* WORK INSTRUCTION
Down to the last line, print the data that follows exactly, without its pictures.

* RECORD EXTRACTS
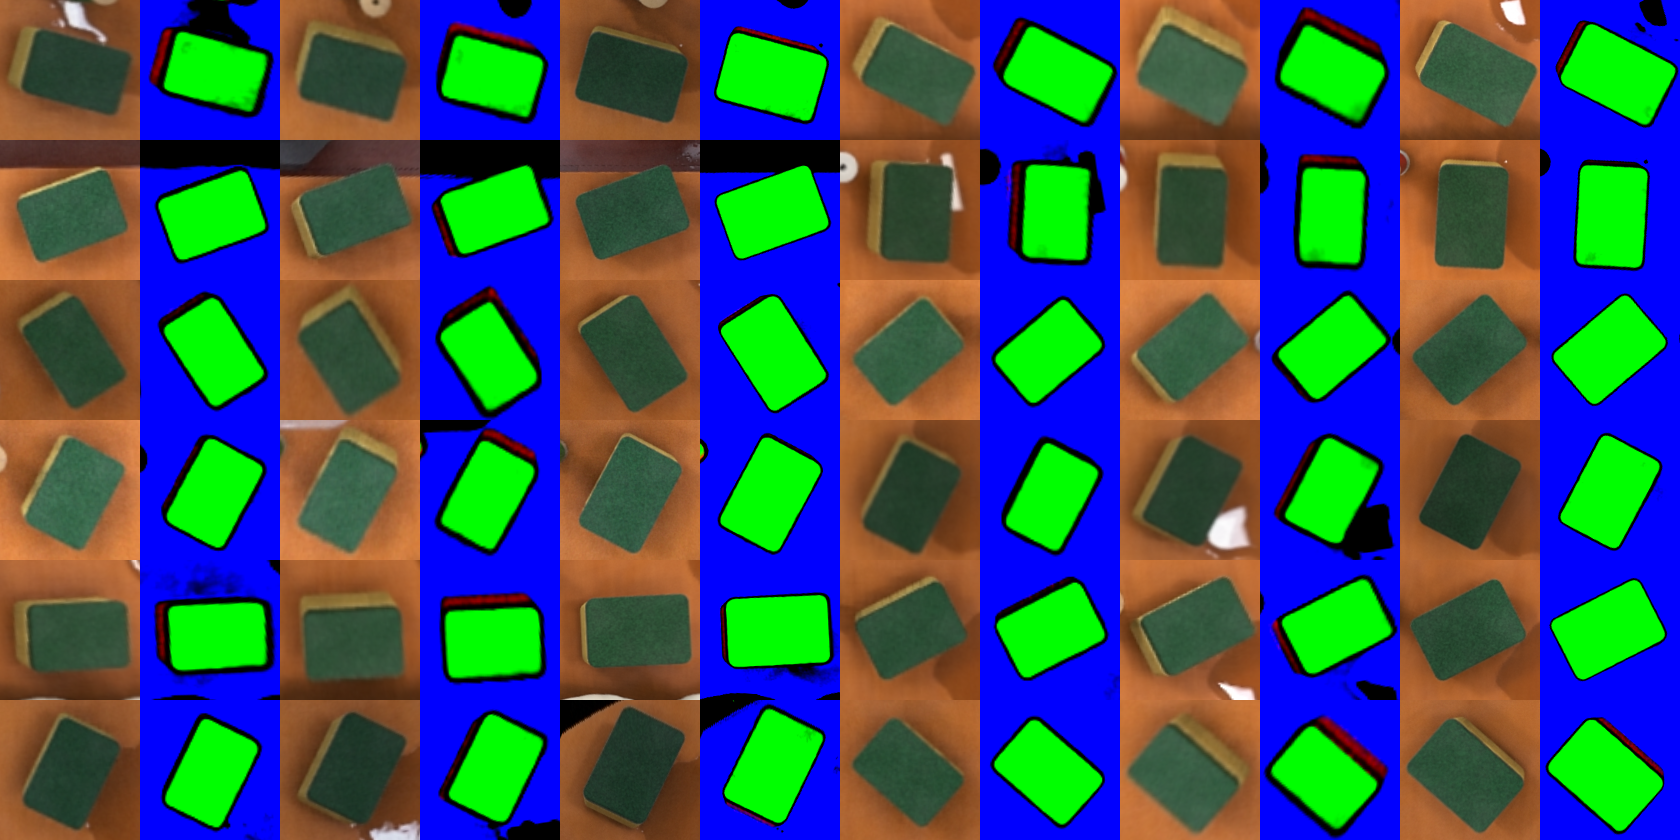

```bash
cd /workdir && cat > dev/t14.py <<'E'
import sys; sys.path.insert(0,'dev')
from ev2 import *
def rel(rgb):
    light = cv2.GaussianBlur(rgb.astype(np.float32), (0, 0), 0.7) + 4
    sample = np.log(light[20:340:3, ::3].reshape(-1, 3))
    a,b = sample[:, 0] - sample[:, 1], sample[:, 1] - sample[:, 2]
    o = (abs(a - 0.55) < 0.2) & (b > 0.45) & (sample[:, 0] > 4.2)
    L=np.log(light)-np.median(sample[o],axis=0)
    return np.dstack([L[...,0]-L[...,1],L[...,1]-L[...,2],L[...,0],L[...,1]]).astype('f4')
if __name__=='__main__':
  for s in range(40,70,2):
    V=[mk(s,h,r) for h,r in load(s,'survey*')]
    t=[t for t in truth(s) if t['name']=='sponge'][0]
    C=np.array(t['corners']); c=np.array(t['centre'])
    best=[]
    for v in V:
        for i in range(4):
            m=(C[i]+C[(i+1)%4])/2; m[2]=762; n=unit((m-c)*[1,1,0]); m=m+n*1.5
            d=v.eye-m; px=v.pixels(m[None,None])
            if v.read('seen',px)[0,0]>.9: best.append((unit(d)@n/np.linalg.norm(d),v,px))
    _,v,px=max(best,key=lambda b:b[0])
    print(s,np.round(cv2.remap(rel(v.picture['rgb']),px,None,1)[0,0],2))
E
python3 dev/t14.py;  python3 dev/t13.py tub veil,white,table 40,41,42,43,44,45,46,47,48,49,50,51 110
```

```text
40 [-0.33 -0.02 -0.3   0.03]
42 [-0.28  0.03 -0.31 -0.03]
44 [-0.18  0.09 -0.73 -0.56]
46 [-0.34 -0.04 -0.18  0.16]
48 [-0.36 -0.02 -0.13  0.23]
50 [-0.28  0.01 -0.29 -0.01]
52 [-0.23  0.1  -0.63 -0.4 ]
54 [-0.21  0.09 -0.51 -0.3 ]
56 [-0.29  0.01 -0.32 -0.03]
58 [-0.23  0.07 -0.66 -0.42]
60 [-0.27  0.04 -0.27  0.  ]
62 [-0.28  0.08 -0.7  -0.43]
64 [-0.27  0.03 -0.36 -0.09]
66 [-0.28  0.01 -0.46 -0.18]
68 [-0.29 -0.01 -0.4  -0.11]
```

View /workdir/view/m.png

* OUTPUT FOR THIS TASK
```bash
cd /workdir && cat > dev/t14.py <<'E'
import sys; sys.path.insert(0,'dev')
from ev2 import *
def rel(rgb):
    light = cv2.GaussianBlur(rgb.astype(np.float32), (0, 0), 0.7) + 4
    sample = np.log(light[20:340:3, ::3].reshape(-1, 3))
    a,b = sample[:, 0] - sample[:, 1], sample[:, 1] - sample[:, 2]
    o = (abs(a - 0.55) < 0.2) & (b > 0.45) & (sample[:, 0] > 4.2)
    L=np.log(light)-np.median(sample[o],axis=0)
    return np.dstack([L[...,0]-L[...,1],L[...,1]-L[...,2],L[...,0],L[...,1]]).astype('f4')
if __name__=='__main__':
  for s in range(40,70,2):
    V=[mk(s,h,r) for h,r in load(s,'survey*')]
    t=[t for t in truth(s) if t['name']=='sponge'][0]
    C=np.array(t['corners']); c=np.array(t['centre'])
    best=[]
    for v in V:
        for i in range(4):
            m=(C[i]+C[(i+1)%4])/2; m[2]=762; n=unit((m-c)*[1,1,0]); m=m+n*1.5
            d=v.eye-m; px=v.pixels(m[None,None])
            if v.read('seen',px)[0,0]>.9: best.append((unit(d)@n/np.linalg.norm(d),v,px))
    _,v,px=max(best,key=lambda b:b[0])
    print(s,np.round(cv2.remap(rel(v.picture['rgb']),px,None,1)[0,0],2))
E
python3 dev/t14.py;  python3 dev/t13.py tub veil,white,table 40,41,42,43,44,45,46,47,48,49,50,51 110
```

```text
40 [-0.33 -0.02 -0.3   0.03]
42 [-0.28  0.03 -0.31 -0.03]
44 [-0.18  0.09 -0.73 -0.56]
46 [-0.34 -0.04 -0.18  0.16]
48 [-0.36 -0.02 -0.13  0.23]
50 [-0.28  0.01 -0.29 -0.01]
52 [-0.23  0.1  -0.63 -0.4 ]
54 [-0.21  0.09 -0.51 -0.3 ]
56 [-0.29  0.01 -0.32 -0.03]
58 [-0.23  0.07 -0.66 -0.42]
60 [-0.27  0.04 -0.27  0.  ]
62 [-0.28  0.08 -0.7  -0.43]
64 [-0.27  0.03 -0.36 -0.09]
66 [-0.28  0.01 -0.46 -0.18]
68 [-0.29 -0.01 -0.4  -0.11]
```

View /workdir/view/m.png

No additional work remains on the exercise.